Cloud Disaster Recovery: CIOs Must Lead

IT teams wary of public cloud often discount its value in disaster recovery. That does a disservice to the business.

Jonathan Feldman, CIO, City of Asheville, NC

June 18, 2014

6 Min Read

Read the rest of the story in the new issue of InformationWeek Tech Digest (free registration required).

The song and dance from IT staffers about how public cloud is unsuitable for "real" enterprise workloads is getting old. We're in a period of rapid change, and CIOs must evaluate new technologies, even those their teams are uncomfortable with. Scratch that -- especially those their teams are uncomfortable with.

A prime example is business continuity and disaster recovery. For years we had two choices: Buy redundant gear and data center capacity and do it ourselves, or hire an expensive specialty DR provider. Cloud changes all that. In fact, it's completely reset the game. The savings and agility gains from public cloud disaster recovery are quite real, and we can't pass them up based on fear and resistance to change.
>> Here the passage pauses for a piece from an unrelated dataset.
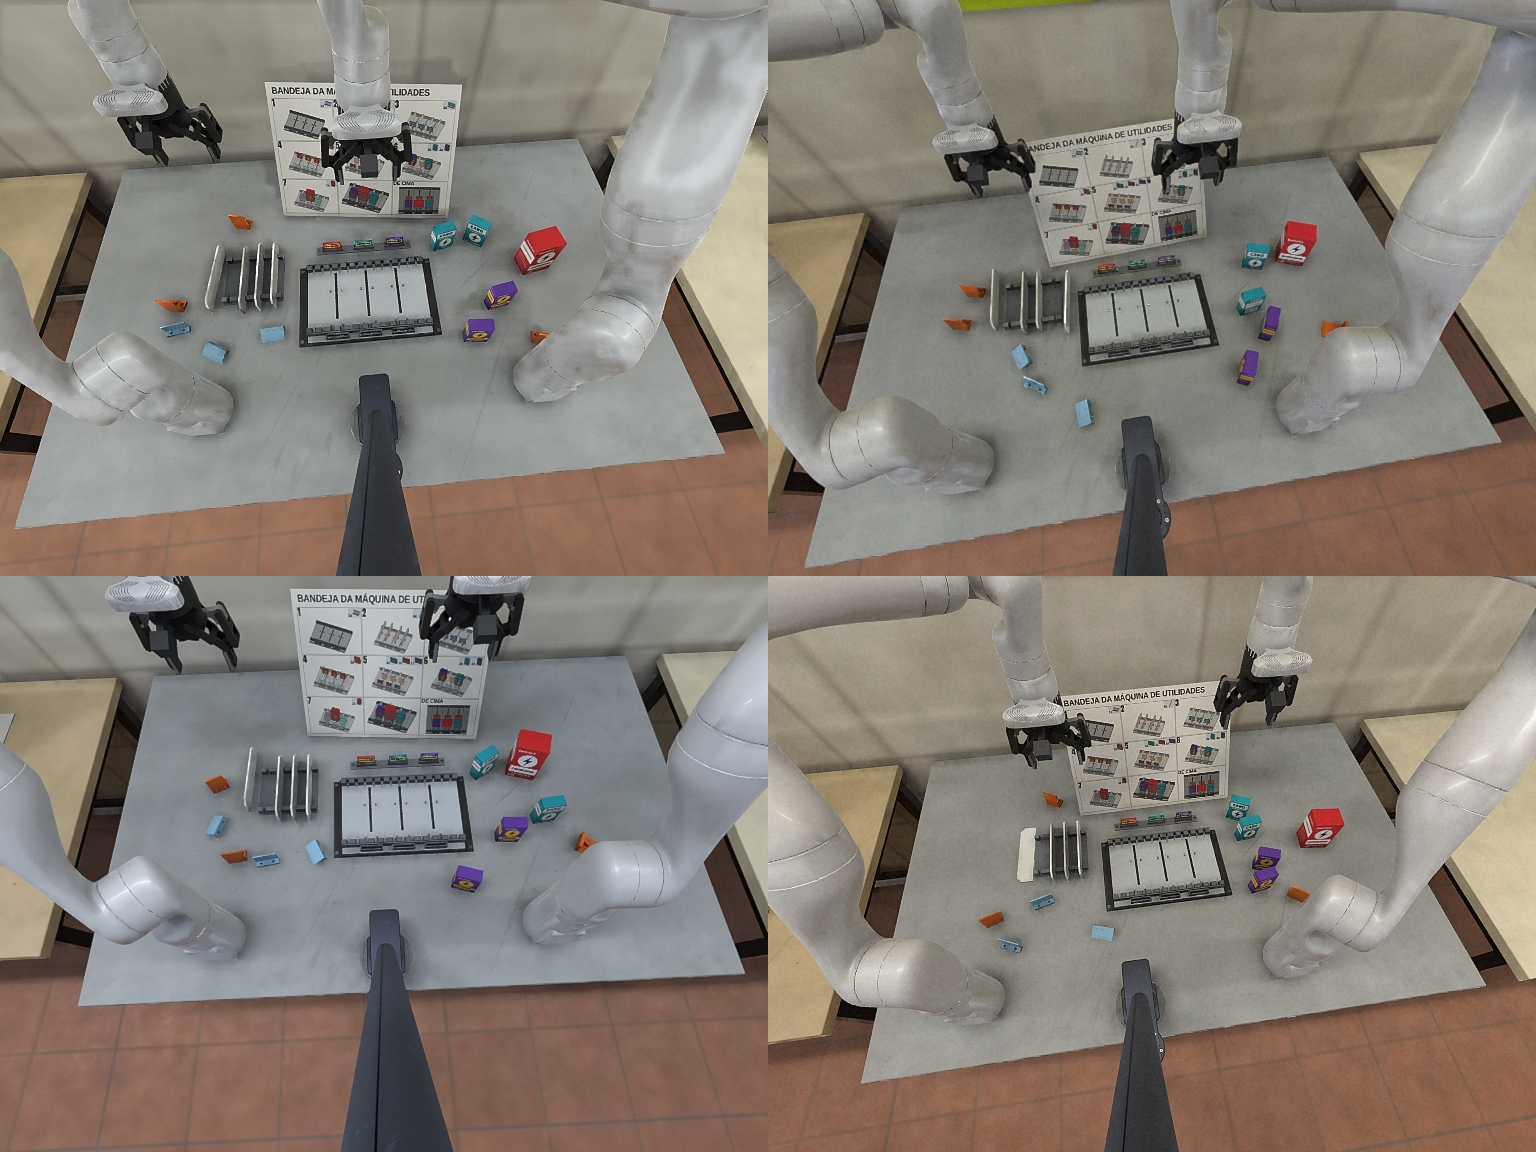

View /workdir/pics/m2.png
CIOs who don't push their teams to consider all options aren't doing their jobs.

We'll discuss business continuity, which seeks continuous operation of the business no matter what's happening in the outside world, and disaster recovery, which seeks to restore service after an acute event, in the unified context of business availability. It's a top priority by any measure, yet there's an incredible amount of dysfunction. Too often, infrastructure teams get put in sole charge of provisioning and testing disaster recovery. But unless the application team is involved, you don't know if your test worked. "The login screen came up, but we didn't bother to log in," sounds suspiciously like, "The operation was a success, but the patient may have died."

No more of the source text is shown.